逃げようとする私と攻めようとする弟のバランスが合わさり不覚にも押し倒されてしまう。
自分から逃げ道を無くしたことに気付いて。
支配されているかのように後頭部を支える手。
実際は床との間のクッションになってくれてるんだと思う。
なんて、逃げられないと理解した冷静な頭で考える。
キスで蕩ける、とかよく小説で読んでたけどイマイチわからない。
「…これはお気に召さない?」
「ぅ、うーん…」
唇が離され、それでも家族間の距離ではない近さで喋られるとむず痒い。
体勢はいまだに押し倒されている形だから、私に体重をかけないでこの体勢をキープしてるの辛くないかな、とか考える。
もうね、現実逃避したいんだ…。
「ぢゃあどんなのが好きか教えて?」
現実逃避するほど油断しきった頭にこの甘え声は反則だ。
思わず絶句していると身体を離した弟に起こされ正面に座らされる。
「ねーさん」
軽く啄むように触れる唇。
その度にチュ、という音が聞こえていたたまれなくなる。
何度目かのあと、次は不規則な長さで触れ思考がボーッとし始めた時分。
「やめな、いで…」
様子を伺うように顔を離した弟の二の腕辺りの服を掴み思わず声に出してしまう。
みるみるうちに赤くなって嬉しそうに破顔した弟の顔を見て、失言だったと気付いたのは再び唇同士が触れた後。

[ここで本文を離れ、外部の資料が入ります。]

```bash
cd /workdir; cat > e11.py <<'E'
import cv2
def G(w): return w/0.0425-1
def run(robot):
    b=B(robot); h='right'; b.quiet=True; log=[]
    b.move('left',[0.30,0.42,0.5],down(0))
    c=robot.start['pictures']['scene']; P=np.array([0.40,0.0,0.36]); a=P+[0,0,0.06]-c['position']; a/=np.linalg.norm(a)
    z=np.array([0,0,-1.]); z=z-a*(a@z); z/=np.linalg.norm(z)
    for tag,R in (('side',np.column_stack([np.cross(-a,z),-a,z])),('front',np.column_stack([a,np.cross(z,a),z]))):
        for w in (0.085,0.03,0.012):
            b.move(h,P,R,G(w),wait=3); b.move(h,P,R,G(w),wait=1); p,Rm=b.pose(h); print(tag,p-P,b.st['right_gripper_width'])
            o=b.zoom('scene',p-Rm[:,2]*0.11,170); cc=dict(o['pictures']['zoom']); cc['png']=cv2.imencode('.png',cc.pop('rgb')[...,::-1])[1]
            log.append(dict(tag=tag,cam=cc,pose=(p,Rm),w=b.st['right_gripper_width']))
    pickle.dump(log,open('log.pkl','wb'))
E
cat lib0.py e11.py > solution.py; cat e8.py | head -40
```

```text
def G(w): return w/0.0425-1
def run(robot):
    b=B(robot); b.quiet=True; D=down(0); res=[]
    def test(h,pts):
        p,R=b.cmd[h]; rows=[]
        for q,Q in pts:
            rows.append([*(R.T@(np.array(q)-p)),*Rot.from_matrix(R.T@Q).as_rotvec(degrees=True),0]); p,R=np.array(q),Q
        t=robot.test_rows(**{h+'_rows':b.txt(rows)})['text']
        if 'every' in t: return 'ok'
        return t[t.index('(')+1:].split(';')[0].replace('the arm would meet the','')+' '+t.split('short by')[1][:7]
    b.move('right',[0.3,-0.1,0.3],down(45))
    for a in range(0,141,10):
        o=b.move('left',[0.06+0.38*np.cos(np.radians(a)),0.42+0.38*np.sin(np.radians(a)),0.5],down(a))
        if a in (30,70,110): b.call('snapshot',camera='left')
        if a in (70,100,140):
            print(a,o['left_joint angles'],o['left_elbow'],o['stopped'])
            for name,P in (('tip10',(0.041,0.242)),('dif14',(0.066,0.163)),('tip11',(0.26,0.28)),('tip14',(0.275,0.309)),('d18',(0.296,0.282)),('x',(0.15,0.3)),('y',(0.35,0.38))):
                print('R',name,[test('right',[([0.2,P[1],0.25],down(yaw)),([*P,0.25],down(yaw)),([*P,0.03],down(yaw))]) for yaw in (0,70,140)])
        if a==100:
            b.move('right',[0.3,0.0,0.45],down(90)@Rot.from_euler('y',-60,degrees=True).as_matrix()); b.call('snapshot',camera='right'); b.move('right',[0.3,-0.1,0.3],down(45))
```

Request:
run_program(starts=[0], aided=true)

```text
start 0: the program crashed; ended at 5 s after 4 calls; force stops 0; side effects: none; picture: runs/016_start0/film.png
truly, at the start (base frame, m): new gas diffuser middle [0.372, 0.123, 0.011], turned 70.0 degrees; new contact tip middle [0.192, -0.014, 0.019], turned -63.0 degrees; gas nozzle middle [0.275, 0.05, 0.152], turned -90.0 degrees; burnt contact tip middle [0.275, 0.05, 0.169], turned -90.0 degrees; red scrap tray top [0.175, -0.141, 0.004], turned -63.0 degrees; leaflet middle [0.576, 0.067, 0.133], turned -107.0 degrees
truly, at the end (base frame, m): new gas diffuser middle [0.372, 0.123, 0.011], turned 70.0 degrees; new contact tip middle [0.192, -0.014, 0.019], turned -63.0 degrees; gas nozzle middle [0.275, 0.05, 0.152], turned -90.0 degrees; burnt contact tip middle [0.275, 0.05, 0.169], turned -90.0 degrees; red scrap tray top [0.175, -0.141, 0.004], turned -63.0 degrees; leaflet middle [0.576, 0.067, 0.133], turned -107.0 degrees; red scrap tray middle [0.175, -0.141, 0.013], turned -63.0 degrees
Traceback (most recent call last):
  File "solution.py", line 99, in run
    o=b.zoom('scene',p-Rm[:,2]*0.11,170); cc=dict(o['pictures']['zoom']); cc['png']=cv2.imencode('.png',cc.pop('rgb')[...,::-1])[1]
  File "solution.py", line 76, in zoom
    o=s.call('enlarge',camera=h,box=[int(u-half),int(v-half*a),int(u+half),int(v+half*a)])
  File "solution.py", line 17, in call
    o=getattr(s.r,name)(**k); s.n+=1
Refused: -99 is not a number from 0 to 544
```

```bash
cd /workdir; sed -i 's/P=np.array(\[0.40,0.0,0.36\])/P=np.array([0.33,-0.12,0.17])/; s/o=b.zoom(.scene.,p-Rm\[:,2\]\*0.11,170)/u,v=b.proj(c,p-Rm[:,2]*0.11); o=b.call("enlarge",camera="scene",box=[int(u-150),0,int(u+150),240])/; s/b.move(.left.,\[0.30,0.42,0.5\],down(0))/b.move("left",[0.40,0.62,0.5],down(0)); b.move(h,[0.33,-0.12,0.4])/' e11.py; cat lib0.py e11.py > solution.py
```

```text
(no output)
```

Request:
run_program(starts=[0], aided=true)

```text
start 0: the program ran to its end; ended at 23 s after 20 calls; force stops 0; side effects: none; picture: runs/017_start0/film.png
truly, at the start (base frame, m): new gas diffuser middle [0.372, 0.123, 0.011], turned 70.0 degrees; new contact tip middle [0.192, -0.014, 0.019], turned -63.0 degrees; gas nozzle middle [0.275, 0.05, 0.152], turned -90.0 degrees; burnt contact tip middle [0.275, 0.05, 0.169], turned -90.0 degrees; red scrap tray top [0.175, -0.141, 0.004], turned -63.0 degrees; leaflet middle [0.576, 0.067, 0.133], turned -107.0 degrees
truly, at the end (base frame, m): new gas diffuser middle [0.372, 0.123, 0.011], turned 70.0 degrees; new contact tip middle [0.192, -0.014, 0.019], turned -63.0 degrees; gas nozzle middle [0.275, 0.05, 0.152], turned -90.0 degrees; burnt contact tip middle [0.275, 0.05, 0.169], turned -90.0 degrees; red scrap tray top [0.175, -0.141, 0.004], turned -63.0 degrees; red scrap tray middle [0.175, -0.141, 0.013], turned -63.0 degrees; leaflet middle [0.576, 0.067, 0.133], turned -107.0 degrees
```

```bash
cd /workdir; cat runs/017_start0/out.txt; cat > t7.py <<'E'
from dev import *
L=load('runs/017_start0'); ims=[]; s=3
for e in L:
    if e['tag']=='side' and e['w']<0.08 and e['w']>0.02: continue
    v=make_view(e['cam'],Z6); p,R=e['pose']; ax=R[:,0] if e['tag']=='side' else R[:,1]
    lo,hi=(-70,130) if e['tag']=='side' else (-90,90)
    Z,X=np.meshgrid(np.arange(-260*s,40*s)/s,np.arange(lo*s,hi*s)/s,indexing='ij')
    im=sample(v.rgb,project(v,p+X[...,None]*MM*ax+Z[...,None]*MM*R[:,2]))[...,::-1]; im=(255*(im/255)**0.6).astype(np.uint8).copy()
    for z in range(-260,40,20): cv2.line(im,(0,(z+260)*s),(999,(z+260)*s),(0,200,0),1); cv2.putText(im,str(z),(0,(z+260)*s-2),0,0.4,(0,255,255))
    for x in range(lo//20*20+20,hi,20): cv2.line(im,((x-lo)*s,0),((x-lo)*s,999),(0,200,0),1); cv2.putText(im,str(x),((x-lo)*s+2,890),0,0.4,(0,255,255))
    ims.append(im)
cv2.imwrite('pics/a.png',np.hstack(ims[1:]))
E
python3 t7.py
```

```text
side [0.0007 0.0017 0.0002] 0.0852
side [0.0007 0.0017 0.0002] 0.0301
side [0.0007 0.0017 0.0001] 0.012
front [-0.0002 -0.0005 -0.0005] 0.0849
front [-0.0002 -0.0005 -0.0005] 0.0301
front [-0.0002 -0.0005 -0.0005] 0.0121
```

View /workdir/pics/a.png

相も変わらず触れあう度にチュ、と鳴る音が恥ずかしくて。
「音、や、ぁ…」
少しだけ離れた隙に抗議する。
その際に思わず見てしまった弟の顔は、これでもかと砂糖をまぶしたかのように甘く。
「ん、わかった」
今度こそ、近付いてきた顔に逃げるという言葉は出てこなかった。